The Appellate Division affirmed in an unreported opinion. The court found that defendant had waived his right to silence "knowingly, voluntarily and intelligently" and that the police had scrupulously honored his right to remain silent. We limited our grant of defendant's petition for certification to the single issue of whether police conduct at defendant's interrogation had violated his constitutional right against self-incrimination. We hold that under both federal constitutional law and State common law, defendant's invocation of his right to silence only for written statements did not preclude admission of oral statements he had made at his interrogation.
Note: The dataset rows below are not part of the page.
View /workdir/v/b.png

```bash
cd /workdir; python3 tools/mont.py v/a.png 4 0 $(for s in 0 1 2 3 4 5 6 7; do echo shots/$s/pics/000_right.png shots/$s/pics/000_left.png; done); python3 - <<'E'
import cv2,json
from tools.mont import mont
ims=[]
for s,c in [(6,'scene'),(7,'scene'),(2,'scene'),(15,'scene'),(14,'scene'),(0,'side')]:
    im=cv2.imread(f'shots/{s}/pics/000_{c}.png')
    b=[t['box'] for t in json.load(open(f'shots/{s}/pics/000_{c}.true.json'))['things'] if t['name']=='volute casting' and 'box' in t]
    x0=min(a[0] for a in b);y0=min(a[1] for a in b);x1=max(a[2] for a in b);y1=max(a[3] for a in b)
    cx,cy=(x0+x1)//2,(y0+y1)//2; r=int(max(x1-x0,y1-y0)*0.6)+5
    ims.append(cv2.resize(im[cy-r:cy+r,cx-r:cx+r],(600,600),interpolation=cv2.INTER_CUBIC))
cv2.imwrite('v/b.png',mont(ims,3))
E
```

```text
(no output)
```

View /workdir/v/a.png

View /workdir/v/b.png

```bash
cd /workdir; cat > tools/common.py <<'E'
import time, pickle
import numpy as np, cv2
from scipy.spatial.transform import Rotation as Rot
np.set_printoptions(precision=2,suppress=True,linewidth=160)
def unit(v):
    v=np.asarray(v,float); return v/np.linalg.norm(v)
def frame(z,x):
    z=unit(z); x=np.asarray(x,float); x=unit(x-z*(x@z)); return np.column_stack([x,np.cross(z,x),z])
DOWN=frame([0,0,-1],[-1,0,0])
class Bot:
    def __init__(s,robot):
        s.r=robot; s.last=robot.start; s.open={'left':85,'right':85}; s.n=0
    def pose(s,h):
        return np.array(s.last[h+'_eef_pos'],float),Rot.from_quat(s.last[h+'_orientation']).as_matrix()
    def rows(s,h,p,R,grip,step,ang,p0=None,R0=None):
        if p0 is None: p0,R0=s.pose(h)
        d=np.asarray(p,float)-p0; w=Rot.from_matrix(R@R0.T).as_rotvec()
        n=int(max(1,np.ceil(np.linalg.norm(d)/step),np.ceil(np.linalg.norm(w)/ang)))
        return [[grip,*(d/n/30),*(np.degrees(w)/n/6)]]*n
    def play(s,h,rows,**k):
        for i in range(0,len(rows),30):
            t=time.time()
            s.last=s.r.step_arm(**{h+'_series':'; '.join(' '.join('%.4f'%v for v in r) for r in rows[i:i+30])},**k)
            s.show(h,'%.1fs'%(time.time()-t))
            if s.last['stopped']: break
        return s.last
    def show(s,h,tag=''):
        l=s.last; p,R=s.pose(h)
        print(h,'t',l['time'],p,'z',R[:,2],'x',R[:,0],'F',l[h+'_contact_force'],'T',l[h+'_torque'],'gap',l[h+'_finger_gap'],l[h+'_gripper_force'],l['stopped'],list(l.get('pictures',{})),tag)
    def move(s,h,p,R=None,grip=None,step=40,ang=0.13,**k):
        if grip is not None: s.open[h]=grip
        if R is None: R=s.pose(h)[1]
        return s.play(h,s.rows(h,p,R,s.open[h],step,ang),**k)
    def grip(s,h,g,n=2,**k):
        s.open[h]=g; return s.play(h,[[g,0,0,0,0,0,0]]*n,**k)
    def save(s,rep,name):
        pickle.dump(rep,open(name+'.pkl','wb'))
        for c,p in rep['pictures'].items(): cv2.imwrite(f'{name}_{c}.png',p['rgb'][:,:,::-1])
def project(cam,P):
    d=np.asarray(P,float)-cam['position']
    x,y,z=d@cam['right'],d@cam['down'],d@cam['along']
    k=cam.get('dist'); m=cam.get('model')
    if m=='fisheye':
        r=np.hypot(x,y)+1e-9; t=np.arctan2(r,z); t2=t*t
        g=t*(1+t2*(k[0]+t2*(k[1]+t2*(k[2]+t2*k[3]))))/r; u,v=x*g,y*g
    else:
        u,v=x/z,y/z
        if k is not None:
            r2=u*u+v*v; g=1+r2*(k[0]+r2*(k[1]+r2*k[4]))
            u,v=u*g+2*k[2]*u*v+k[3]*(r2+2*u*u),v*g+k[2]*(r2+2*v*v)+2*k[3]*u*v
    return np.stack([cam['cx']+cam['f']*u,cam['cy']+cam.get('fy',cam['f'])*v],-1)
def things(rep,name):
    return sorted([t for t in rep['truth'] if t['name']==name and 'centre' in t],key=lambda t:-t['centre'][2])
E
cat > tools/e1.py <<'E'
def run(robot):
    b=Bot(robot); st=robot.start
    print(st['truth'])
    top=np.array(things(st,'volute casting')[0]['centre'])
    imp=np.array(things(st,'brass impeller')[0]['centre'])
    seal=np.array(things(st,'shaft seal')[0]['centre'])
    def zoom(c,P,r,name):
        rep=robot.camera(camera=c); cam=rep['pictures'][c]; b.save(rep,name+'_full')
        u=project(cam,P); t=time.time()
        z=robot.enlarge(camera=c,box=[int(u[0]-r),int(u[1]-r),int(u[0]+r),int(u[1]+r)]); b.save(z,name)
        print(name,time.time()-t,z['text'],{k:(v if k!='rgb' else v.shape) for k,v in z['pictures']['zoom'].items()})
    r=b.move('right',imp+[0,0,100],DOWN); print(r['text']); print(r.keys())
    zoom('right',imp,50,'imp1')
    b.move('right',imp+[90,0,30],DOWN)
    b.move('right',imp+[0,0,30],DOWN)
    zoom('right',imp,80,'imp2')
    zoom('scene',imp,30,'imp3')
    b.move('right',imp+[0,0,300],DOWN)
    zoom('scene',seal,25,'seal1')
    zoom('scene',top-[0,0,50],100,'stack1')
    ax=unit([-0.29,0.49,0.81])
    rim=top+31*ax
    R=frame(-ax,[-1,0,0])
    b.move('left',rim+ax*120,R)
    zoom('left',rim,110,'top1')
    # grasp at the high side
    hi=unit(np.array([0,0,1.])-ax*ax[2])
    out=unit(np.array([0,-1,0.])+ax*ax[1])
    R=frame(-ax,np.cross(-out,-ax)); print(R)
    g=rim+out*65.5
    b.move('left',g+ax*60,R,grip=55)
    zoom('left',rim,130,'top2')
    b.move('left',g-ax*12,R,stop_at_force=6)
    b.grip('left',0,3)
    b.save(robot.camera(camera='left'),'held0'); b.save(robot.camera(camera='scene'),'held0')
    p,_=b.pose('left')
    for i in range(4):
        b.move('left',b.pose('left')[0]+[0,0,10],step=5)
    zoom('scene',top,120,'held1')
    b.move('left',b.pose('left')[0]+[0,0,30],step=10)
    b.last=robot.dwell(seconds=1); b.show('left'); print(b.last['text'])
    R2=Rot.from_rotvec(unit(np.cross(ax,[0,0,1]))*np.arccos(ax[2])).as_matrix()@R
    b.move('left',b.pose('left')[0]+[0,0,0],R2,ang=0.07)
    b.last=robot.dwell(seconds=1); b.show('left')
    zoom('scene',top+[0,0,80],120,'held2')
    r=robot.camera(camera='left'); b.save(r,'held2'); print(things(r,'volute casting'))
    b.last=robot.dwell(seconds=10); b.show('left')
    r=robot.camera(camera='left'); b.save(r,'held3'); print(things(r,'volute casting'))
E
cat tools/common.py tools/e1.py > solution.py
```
Federal and state courts have developed an intricate body of law addressing the means and effect of a suspect's waiver of the constitutional rights of silence and of counsel (also an integral part of New Jersey's common law. See, e.g., State v. Hartley, 103 N.J. 252, 260, 511 A.2d 80 (1986).). The United States Supreme Court stated in Miranda, supra, that procedural safeguards were necessary "to assure that the exercise of the right [of silence] will be scrupulously honored [.]" 384 U.S. at 478-79, 86 S. Ct. at 1630, 16 L. Ed. 2d at 726 (emphasis added). In Michigan v. Mosley, 423 U.S. 96, 96 S. Ct. 321, 46 L. Ed. 2d 313 (1975), that Court found that police had scrupulously honored the defendant's invocation of the right to silence
[127 NJ Page 445]
when they ceased questioning after the defendant's invocation of his rights, waited more than two hours after that invocation, and issued fresh Miranda warnings before questioning the defendant about a crime unrelated to the one about which he had asserted the right to silence. Id. at 104-07, 96 S. Ct. at 326-28, 46 L. Ed. 2d at 321-23.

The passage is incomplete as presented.